Bing & Bobb
In his first State of the City address Mayor Dave Bing promised to “reinvent Detroit.” He pledged “to demolish 3000 dangerous residential structures this year” and “10,000 by the end of this term.” He promised that “We're not giving away or selling any neighborhoods to anyone.”
He also said, “This is a long-term process that requires the support and participation of everyone. We're not making decisions in a vacuum. Data alone is not enough. Any plan will involve direct participation from our community because that's where our real strength is--in the commitment and connection Detroiters share with our city and each other. Every Detroiter has a voice and a role in this process.”
So far,the Mayor is falling far short of what he called the “mandate to restore trust in our city and city government” and of proposals that show “no tolerance for corruption, conflict of interest or abuse of your trust or your tax dollars.”
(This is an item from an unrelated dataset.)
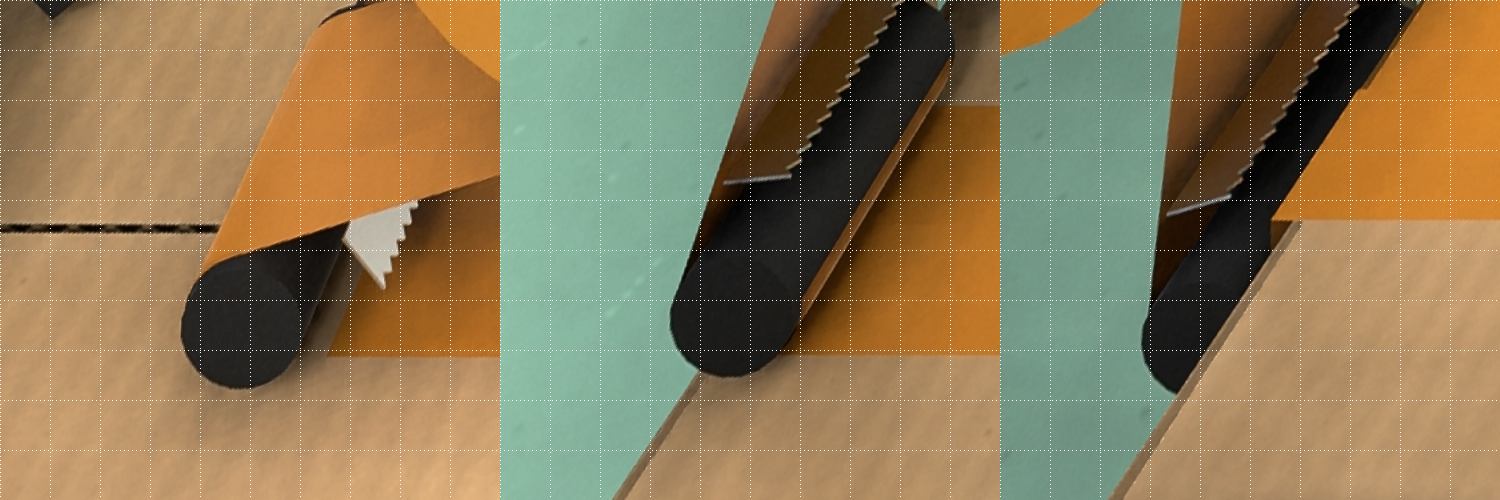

The Mayor has not provided any plan to engage Detroiters in meaningful decision-making about the future of our city. In fact, the only plan is that of Robert Bobb, the emergency financial manager for Detroit Public Schools. Bobb’s school closing plan was greeted with such an uproar that he was forced to call for a series of Town Hall meetings for citizen input.
It is obvious to everyone that Mayor Bing and Manager Bobb are working closely together to reshape our city. It is equally obvious that neither Bing nor Bobb understands what transparent decision-making involves or how to have serious public discussion.
Neither Bing nor Bobb has shared with citizens the process of their own decision-making. By what criteria has Bobb decided which schools to close? Anyone glancing at the list sees that some of our most successful and imaginative schools are slated for closure. The school’s location, not the quality of its education, appears to be the motivating factor.
The so-called Town Meetings are also an insult to teachers, parents and students. Limiting access to the meetings and providing 15 minutes for “discussion” per school is ludicrous. Manager Bobb’s willingness to extend the time for discussion by 5 minutes, and to graciously allow a school to keep its name,are touted as signs that he is “listening.”
This is sheer nonsense. It is designed to create an illusion of a democratic process by a man who is challenging the right of an elected school board to make decisions; a man who is taking $500 million in taxpayer money for purposes other than for which it was voted, a man who unabashedly accepted a salary of over $400,000 in a city where the average income is under $15,000 and who smugly justifies this, calling himself a better negotiator than the unions whose pay he is cutting.
Given this performance by Manager Bobb, we should not expect anything much from his pal, Mayor Bing.
The Mayor should stop pretending this is about “tough decisions.” He is offering nothing new. Detroit has been shrinking for a long time. Between 1970 and 2000 more than 161,000 homes were demolished. That is almost one third of our city’s housing stock. We have given up control of our museums, zoos, park land, and playgrounds. We have closed community centers and police precincts. Basic services barely exist even in the best of neighborhoods. During all of this we learned that when eminent domain was used, it destroyed people along with their communities. We know that Detroiters lost while developers lined their pockets.
We need to make clear to the mayor and to what seems to be an impotent City Council that this is an assault on Democracy. Democracy does not mean saying “yes” to plans conceived in secret. It’s time to take charge of our own future.